Предыдущая глава |
↓ Содержание ↓
↑ Свернуть ↑
| Следующая глава |
— Мне кажется, меня забудут, — сказал Константин. — Когда я умру, от меня ничего не останется. Мои балеты выпадут из репертуара, их не станут восстанавливать, а записи смоют с пленок. Сохранятся фотографии, но по фотографиям ничего не поймешь. Так что я исчезну бесследно.
— Я бы радовался на твоем месте. Очень хорошо, если можно исчезнуть бесследно, это успокаивает.
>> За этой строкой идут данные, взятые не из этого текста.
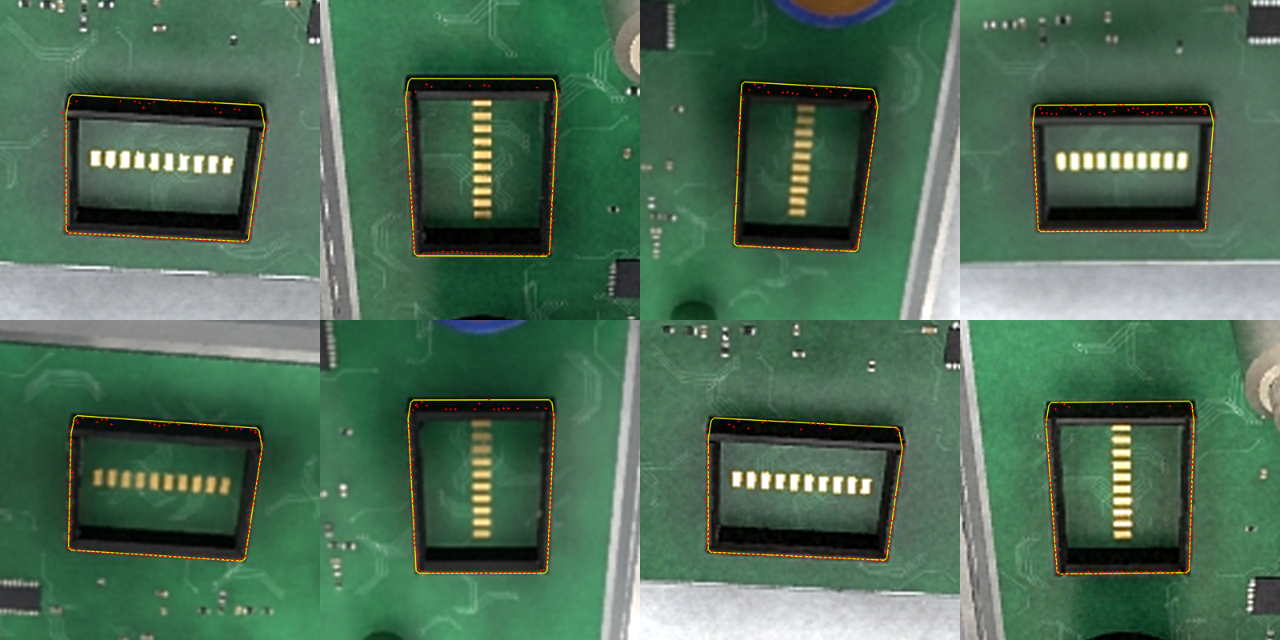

Я боюсь, что меня после смерти выкопают и начнут изучать: кого я любил, как танцевал, сколько пачек курил в день.
— Что пил, что ел — ничего не ел, как именно любил тех, кого любил...
— Платонически, — добавил Эрик с усмешкой. — Но если хочешь, помоги этим исследователям, напиши "ме" о том, как именно я тебя любил и в каких позах, и сколько раз за ночь. Если скучно писать одному, обратись к Рудольфу, он тебе охотно поможет.
— Что такое "ме"?
— Мемуары. Моя жизнь в балете, балет в моей жизни, балетные в моей кровати и так далее. Не вздумай писать ничего подобного. Если ты попробуешь, я приду с того света и все сожгу.
— А если я умру первым, ты не станешь писать обо мне?
— Не стану, не бойся. Я ужасно пишу, и кроме того...
— И кроме того?
— Я не знаю, что я мог бы написать о тебе. Не только о тебе, о ком угодно, но с другими все-таки легче, можно найти слова.
— Даже для Рудольфа можно найти слова?
— О, с ним проще всего, о нем я могу рассказывать без конца. Я люблю его, — сказал Эрик, уже не усмехаясь. — И мне легко говорить даже о моей любви к нему, мне нечего стесняться. А с тобой я сплю, и это ограничивает. Трудно говорить о человеке, с которым просто спишь и просто живешь.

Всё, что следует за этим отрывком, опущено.